2015–16 Coupe de la Ligue

Tournament details
- Country: France
- Dates: 11 August 2015 – 23 April 2016
- Teams: 42

Final positions
- Champions: Paris Saint-Germain (6th title)
- Runners-up: Lille

Tournament statistics
- Matches played: 42
- Goals scored: 122 (2.9 per match)
- Top goal scorer: Lakdar Boussaha (6)

= 2015–16 Coupe de la Ligue =

The 2015–16 Coupe de la Ligue was the 22nd French league cup competition.
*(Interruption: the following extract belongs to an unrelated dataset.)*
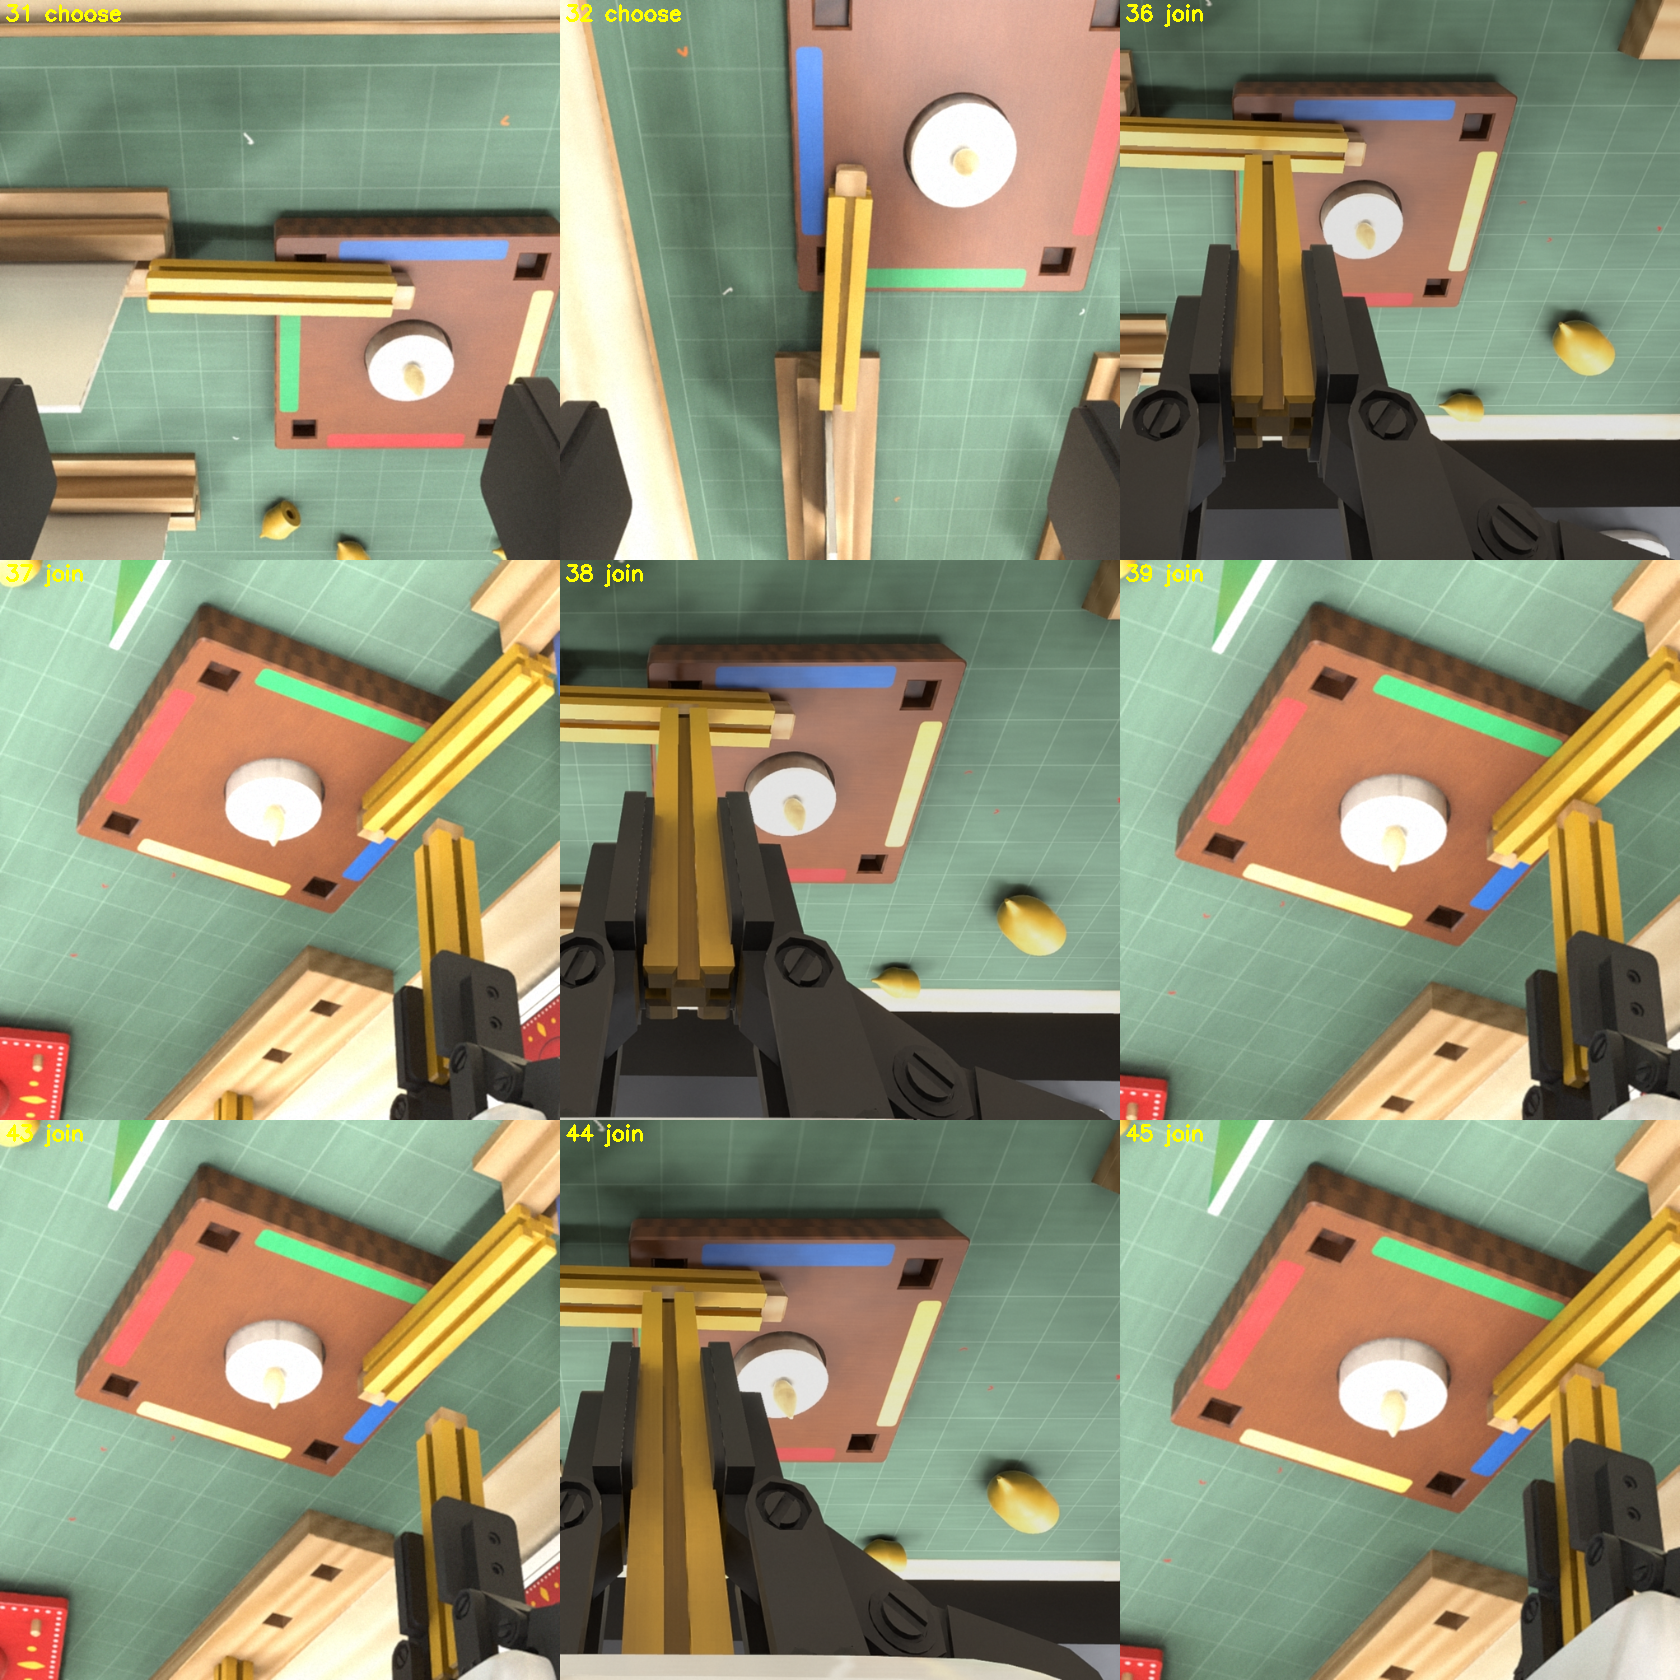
The competition was organized by the Ligue de Football Professionnel and was open to the 44 professional clubs in France that are managed by the organization.

Paris Saint-Germain were the two-time reigning champions, having defeated Bastia 4–0 in the previous season's final and their win in this competition 2–1 against Lille put the club at six wins, extending their record.

==First round==
First round matches were held over 1 day; 11 August 2015. The 12 winners secured places in the second round. All times in Central European Time.

==Second round==
The round featured the 12 winners of the first-round matches. The matches were held over 1 day; 25 August 2015. The 6 winners secured places in the third round. All games in Central European Time.

==Third round==
The Third Round, also known as the Round of 32, featured the 6 winners of the second round matches in addition to 14 Ligue 1 clubs who were not participating in the European competitions. The matches were played 27 and 28 October 2015, and 25 November 2015. All games in Central European Time.

==Round of 16==
The Fourth Round, also known as the Round of 16, featured the 10 winners of the third round matches in addition to 6 Ligue 1 clubs who were participating in the European competitions. The matches were played on 15 and 16 December 2015.

==Quarter-finals==
The Fifth Round, also known as the quarter-finals, featured the 8 winners of the Round of 16 matches. The four matches were played on 12 and 13 January 2016.

==Semi-finals==
The semi-finals were drawn after the quarter-finals and were played on 26 and 27 January 2016.